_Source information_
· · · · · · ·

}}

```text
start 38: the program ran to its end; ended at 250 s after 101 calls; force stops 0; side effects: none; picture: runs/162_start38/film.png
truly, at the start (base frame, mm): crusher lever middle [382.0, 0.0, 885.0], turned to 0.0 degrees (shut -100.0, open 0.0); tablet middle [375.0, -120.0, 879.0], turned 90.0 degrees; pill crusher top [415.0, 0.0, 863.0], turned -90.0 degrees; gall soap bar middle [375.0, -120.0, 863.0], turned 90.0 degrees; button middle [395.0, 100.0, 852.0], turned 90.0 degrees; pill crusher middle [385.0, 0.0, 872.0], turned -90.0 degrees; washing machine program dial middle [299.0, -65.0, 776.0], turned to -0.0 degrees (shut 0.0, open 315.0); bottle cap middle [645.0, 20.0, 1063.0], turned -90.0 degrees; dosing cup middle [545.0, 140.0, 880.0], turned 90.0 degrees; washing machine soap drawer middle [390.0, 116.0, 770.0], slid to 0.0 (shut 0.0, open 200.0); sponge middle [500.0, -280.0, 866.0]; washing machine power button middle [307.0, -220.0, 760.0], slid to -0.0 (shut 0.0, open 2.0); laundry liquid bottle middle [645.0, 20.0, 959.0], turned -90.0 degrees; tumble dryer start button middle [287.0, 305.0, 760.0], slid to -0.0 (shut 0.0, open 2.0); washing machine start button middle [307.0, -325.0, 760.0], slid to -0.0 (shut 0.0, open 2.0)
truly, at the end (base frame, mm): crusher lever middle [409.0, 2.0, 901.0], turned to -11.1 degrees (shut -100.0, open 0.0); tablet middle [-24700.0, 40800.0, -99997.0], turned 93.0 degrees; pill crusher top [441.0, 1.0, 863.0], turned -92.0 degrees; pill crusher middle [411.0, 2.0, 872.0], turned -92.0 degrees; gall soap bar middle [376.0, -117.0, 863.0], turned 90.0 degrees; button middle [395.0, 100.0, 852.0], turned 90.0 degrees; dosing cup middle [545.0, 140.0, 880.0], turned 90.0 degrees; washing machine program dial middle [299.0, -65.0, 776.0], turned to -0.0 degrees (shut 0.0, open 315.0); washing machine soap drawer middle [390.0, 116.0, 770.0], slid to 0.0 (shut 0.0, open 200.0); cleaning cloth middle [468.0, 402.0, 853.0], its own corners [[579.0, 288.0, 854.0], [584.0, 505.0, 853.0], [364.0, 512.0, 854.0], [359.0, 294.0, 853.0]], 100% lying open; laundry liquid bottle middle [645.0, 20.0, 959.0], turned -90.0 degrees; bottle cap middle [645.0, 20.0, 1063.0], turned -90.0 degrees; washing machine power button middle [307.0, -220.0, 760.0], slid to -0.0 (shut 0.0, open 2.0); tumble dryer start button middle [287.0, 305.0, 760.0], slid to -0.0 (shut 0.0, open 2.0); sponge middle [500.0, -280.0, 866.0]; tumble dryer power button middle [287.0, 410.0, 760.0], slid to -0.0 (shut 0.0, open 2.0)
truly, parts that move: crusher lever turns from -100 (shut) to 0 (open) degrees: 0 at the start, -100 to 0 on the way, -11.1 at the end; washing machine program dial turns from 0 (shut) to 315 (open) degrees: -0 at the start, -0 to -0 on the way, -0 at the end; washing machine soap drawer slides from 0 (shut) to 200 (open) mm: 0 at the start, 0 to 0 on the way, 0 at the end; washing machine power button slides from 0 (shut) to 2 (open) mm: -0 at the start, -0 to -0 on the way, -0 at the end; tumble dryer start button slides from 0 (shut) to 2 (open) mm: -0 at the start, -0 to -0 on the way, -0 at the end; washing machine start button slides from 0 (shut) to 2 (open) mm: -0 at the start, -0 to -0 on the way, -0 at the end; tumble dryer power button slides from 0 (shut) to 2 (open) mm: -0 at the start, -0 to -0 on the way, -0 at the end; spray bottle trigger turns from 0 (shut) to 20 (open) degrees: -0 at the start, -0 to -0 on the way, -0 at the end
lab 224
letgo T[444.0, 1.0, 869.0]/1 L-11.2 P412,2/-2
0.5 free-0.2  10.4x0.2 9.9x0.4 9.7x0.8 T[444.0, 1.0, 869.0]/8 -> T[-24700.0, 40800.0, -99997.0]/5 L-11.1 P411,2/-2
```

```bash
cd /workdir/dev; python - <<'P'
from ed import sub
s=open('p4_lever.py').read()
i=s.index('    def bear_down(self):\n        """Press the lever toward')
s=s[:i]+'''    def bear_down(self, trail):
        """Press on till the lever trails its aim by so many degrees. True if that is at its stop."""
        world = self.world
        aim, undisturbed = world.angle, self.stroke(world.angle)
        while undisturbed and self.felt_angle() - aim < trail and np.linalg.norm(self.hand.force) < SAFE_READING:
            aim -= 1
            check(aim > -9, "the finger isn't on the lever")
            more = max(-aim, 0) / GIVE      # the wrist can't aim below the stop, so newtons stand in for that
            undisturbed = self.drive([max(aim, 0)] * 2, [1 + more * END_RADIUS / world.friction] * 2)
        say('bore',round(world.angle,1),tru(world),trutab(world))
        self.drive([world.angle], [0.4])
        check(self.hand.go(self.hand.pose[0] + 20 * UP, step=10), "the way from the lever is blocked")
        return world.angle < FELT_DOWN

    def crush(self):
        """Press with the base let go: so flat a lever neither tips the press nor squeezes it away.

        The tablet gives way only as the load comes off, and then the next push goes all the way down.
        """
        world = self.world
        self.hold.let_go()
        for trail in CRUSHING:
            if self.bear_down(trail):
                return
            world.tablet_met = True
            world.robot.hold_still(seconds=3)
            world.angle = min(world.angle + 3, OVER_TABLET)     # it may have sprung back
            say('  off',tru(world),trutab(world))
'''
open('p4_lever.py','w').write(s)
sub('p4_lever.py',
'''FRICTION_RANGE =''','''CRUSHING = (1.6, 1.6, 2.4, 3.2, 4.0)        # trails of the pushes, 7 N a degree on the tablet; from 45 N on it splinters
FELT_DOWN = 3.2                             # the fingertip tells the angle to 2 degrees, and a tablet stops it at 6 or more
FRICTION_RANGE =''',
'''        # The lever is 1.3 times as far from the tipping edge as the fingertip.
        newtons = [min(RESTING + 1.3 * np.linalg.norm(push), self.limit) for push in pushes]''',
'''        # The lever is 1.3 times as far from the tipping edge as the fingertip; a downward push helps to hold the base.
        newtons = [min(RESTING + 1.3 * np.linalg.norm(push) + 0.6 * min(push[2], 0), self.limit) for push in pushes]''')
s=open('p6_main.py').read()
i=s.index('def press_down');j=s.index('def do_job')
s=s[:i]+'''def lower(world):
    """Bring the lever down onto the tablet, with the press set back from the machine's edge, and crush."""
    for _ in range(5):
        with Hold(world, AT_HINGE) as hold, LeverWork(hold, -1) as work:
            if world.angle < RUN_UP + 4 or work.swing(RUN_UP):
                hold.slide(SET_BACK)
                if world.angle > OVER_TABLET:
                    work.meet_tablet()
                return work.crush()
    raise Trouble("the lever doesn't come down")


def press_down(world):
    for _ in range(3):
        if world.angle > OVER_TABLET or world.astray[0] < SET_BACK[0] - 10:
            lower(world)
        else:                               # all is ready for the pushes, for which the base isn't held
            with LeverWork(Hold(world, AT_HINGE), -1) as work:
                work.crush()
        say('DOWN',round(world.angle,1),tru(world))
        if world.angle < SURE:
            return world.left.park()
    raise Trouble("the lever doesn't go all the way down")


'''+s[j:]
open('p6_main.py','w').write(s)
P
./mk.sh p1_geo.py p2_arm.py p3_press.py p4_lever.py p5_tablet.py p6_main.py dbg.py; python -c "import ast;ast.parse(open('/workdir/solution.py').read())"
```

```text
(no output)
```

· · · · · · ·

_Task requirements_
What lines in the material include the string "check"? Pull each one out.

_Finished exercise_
            check(aim > -9, "the finger isn't on the lever")
        check(self.hand.go(self.hand.pose[0] + 20 * UP, step=10), "the way from the lever is blocked")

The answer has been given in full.